Attitude en plein air (2)PERUGIA – La figura umana è un soggetto ancora misterioso e arcano, nonostante la facilità e la disinvoltura estrema con cui il corpo viene oggi invece presentato e proposto. La danza, suprema celebrazione della fisicità umana, rappresenta da sempre un’esigenza istintiva dell’uomo per trasmettere i desideri, raffigurare la propria identità culturale, esprimere se stesso e, alla fine, avvicinarsi al divino.
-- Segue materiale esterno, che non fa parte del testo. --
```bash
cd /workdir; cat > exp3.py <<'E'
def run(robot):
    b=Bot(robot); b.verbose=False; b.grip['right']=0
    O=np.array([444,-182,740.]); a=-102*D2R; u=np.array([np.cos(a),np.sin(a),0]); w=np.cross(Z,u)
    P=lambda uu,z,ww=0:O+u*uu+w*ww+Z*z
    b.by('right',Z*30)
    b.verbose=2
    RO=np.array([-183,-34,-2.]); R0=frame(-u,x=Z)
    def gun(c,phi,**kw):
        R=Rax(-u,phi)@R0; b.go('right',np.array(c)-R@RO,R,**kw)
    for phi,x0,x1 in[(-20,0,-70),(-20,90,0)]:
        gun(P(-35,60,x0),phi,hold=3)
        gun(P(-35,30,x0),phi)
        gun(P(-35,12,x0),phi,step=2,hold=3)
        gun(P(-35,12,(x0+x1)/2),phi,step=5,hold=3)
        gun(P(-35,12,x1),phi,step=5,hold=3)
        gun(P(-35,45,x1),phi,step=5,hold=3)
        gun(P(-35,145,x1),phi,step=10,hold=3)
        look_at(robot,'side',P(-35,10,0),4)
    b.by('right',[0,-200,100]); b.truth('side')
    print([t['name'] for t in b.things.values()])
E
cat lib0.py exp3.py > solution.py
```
Di pari passo l’arte ha interpretato questa esigenza primordiale, partendo dagli antichi graffiti, pitture rupestri, statuette votive, passando per le arti figurative  e la scultura, fino ad arrivare alla fotografia e alla rappresentazione in video. Danzatori, figure leggiadre dai corpi eterei d’acciaio, frutto di tenace volontà, dedizione, passione ma anche fatica e sudore, che sono la base per arrivare alla perfezione, alla sublimazione ultima.

Attitude en plein air (3)Le fotografie in mostra provano a catturare il  magico flusso, il segreto di un pensiero, l’impercettibile gesto che sottende l’intera armonia, la perfetta simmetria di un gesto e la grazia di una silhouette accennata utilizzando spazi inusuali per la danza.

 

 

 

Attitude en plein air (1)

Crediti: progetto a cura di Centrodanza Spazio Performativo (via Pievaiola 166/h5, 06132 Perugia), fotografie di Samuele Ercolanelli, danzatrici Martina Chiattelli, Margherita Ciccarelli, Sara Dozzini, Adele Falcone, Penelope Galmacci, Jasmine Longetti, Anna Portali,Vanessa Ricci, Letizia Rossetti, Naomi Segazzi, Margherita Simonacci.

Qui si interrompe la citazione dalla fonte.